カイロじじいのまゃみゅむゅめも

カイロプラクティック施療で出くわす患者さんとのやり取りのあれこれ。

『花を奉る 石牟礼道子の時空』 藤原書店編集部編 

2016-03-16 18:36:13 | 本日のこういうのが好きだ
一風変わった形式の一冊だ。
藤原書店が出版した『石牟礼道子全集』、『石牟礼道子詩文コレクション』などに寄せられた解説を集めたものだ。
その解説者の総数は100名を超える。

ある意味では読みにくいものとなっている。
100余名の人々の文体はそれこそ100余あるわけだから。
でも、そこには共通点がある。
皆、石牟礼道子の人柄や作品に感銘を受けた人々だ。

ある者は、水俣病患者であり、救済運動に共働した者。
ある者は、著作に触れ、ある種の感銘を受け、その後の活動に影響を受けた者。
ある者は、今回初めて石牟礼作品に触れる者。
ある者は、石牟礼道子の創作能に関わった者。
そしてある者は、身近に石牟礼道子の日常を共にしている者。

徳さんが取り分け感極まったのは、この10年間介護ヘルパーとして石牟礼道子の身辺のお世話をしている米満公美子さんの一文だ。

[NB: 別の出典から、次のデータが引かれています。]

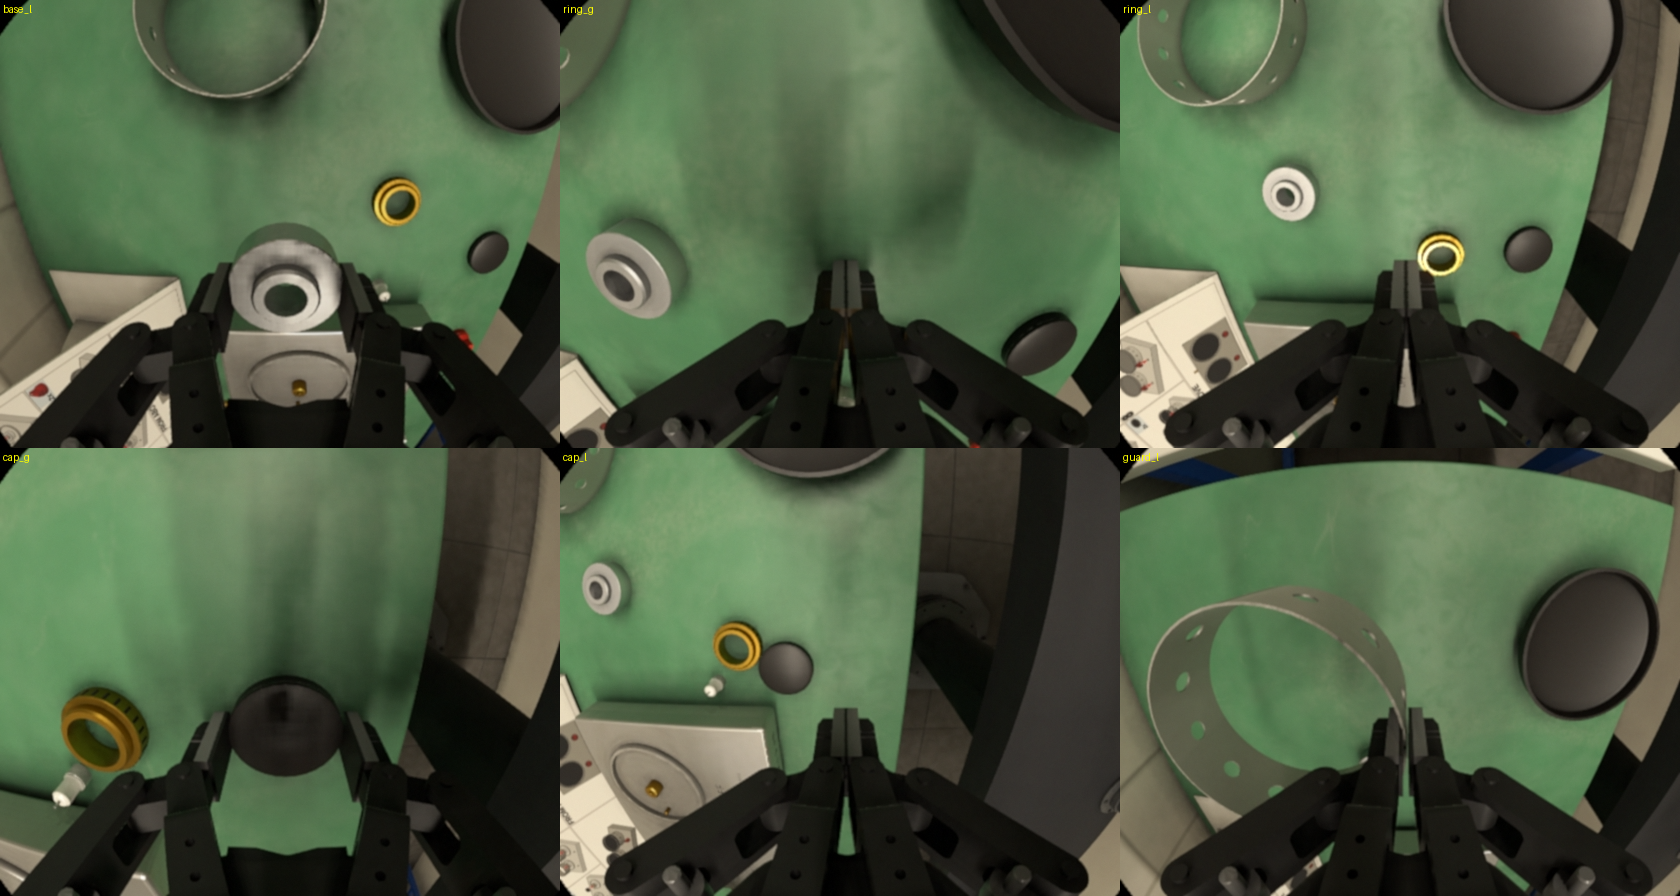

2011年、石牟礼道子が久々に水俣を訪れ、胎児性水俣病患者のいる明水苑を訪れる際に付き添ってた時の話。

  *****
(患者の一人、加賀田清子さんが)
「石牟礼さんもたいへんなことがあると思いますが頑張ってください。これからもたくさん詩を書いてください」と声をかけられると石牟礼さんの目に滲んでいた涙がどっとこぼれ落ちました。胎児性の患者さんをずっと見守ってこられる中で、数しれないたくさんの涙を受け止めてこられた石牟礼さんが、やっとこの一点において解放された瞬間だったように思います。
「私が詩を書いていることを知っているの」と石牟礼さんがお尋ねになると、清子さんは当然のように、「知っていますよ」と答えられました。私は石牟礼さんの問いかけを聞いたとき、石牟礼さんがどのような気持ちで水俣病の患者さんたちに寄り添ってこられたのかを改めて知りました。何にでも限りなく限りなく想いを馳せていかれる方だということを日頃から思っていましたが、石牟礼さんが掛けられたのは、ここにおいてもひっそりと、限りなくひっそりと寄り添ってこられた心情の具体的な言葉だったと思います。
 お別れのときの名水苑の玄関ロビーは、石牟礼さんのまわりをたわむれるように車椅子で弧を描く半永さんたちが、言葉などいらない、まるでキラキラと輝く妖精のようでこの世の楽園でした。私はその美しさが目に焼き付き、石牟礼さんもほんとうに幸せそうにほほえんでおられたことが嬉しくて、帰りの車の中で涙が止まりませんでした。